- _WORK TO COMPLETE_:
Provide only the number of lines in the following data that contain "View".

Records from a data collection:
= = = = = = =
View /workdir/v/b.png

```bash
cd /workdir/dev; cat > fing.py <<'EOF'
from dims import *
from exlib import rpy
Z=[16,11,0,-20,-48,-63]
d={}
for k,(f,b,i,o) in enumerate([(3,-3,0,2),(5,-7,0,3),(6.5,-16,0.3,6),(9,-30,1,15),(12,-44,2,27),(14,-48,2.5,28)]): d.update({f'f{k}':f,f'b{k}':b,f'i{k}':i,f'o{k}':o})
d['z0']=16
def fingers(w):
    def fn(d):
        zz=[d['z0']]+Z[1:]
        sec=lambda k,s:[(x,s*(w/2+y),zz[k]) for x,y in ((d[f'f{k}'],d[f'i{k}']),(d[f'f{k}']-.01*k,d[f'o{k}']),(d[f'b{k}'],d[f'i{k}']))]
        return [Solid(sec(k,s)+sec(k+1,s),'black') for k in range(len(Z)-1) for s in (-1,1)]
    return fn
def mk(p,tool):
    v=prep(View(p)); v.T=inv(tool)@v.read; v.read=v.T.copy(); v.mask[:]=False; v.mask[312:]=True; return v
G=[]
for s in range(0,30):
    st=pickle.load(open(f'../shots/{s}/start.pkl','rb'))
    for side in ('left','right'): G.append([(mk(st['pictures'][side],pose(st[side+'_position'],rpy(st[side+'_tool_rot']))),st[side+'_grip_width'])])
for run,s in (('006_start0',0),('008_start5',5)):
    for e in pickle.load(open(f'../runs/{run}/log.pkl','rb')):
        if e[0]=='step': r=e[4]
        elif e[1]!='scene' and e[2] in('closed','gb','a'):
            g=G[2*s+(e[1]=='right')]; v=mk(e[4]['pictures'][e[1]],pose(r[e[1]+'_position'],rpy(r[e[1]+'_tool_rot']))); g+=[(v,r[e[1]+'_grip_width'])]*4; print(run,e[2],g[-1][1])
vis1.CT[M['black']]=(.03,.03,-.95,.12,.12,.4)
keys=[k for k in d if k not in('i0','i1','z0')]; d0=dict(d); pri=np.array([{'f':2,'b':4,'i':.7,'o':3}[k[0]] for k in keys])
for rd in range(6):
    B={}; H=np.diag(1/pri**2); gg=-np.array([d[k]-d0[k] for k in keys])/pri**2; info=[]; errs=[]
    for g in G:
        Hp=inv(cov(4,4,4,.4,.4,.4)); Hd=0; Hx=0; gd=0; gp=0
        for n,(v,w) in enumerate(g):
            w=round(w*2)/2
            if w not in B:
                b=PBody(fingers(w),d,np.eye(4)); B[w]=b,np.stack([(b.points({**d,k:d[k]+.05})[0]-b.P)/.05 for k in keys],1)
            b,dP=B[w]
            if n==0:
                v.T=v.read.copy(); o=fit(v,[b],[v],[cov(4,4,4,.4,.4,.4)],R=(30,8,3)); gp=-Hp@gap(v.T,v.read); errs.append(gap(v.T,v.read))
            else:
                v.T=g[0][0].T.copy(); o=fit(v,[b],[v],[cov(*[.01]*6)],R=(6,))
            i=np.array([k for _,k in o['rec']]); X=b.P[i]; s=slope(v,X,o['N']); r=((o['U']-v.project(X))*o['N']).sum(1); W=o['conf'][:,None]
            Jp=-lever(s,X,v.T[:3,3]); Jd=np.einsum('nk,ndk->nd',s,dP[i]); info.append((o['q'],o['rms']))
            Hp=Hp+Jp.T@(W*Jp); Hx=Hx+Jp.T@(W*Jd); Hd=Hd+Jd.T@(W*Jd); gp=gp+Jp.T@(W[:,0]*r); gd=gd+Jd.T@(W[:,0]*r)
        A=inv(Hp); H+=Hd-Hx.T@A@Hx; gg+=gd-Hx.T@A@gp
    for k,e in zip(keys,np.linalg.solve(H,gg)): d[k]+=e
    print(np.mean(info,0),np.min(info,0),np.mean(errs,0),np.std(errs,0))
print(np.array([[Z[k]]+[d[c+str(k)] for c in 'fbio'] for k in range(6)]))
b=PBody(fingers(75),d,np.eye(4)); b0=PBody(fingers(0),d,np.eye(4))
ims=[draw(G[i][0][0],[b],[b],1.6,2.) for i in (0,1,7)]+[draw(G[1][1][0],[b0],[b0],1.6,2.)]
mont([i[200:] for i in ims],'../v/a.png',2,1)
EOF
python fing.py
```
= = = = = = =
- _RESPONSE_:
2